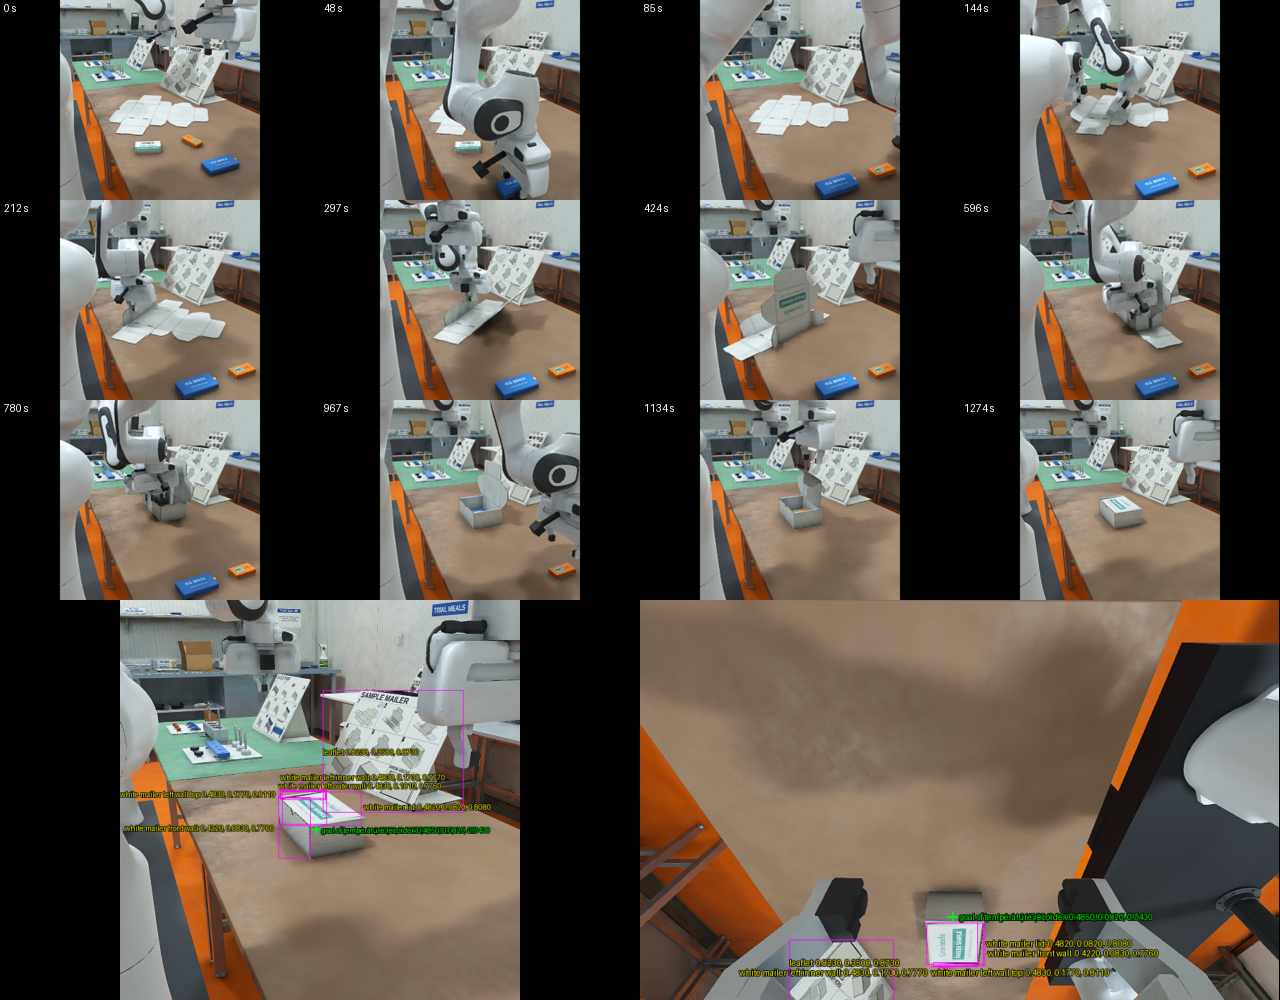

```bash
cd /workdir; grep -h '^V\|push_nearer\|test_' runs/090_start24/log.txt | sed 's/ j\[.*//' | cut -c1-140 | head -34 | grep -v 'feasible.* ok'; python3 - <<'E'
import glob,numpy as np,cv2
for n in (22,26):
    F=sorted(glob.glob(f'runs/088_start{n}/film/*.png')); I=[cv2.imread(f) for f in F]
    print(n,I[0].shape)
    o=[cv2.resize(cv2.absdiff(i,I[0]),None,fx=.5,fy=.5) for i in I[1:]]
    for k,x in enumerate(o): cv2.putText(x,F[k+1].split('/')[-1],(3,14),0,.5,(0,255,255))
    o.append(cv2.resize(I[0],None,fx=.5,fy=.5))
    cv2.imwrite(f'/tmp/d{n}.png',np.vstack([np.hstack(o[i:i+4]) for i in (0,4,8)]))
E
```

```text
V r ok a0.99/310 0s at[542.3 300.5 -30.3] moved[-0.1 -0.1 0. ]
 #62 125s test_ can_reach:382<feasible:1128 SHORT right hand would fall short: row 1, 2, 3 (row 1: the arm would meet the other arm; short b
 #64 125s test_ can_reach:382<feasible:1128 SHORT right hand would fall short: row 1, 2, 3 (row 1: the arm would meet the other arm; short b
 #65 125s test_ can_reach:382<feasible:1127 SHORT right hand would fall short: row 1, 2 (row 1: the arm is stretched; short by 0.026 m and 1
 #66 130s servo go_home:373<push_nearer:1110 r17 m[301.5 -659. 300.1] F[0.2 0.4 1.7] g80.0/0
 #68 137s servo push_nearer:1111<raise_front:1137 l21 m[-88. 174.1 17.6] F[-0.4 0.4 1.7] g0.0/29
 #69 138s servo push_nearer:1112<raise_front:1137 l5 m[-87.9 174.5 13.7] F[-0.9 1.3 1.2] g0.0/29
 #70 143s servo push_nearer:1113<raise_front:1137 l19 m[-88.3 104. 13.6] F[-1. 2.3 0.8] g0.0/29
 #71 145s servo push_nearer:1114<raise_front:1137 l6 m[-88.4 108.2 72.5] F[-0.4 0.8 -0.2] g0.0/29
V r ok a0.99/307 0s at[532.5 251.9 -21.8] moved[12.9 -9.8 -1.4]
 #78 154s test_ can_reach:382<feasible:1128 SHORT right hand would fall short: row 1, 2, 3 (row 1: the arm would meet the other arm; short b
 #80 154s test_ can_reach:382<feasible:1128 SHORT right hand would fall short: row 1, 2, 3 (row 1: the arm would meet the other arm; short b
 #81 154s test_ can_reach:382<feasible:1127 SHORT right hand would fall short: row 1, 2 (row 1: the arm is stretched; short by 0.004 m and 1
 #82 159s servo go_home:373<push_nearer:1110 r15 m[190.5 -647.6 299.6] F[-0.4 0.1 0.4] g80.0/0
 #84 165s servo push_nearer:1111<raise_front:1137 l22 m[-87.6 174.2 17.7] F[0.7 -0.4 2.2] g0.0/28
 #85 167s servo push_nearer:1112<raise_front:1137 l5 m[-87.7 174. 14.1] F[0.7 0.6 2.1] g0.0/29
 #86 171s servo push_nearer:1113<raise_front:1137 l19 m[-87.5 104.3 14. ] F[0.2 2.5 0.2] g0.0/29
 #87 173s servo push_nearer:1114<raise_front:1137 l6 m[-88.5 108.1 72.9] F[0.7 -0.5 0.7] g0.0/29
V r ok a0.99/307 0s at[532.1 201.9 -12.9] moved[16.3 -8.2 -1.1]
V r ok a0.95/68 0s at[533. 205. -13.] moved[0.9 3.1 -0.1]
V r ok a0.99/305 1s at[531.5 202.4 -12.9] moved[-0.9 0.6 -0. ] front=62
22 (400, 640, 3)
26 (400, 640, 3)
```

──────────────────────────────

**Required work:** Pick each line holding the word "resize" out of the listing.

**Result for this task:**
    o=[cv2.resize(cv2.absdiff(i,I[0]),None,fx=.5,fy=.5) for i in I[1:]]
    o.append(cv2.resize(I[0],None,fx=.5,fy=.5))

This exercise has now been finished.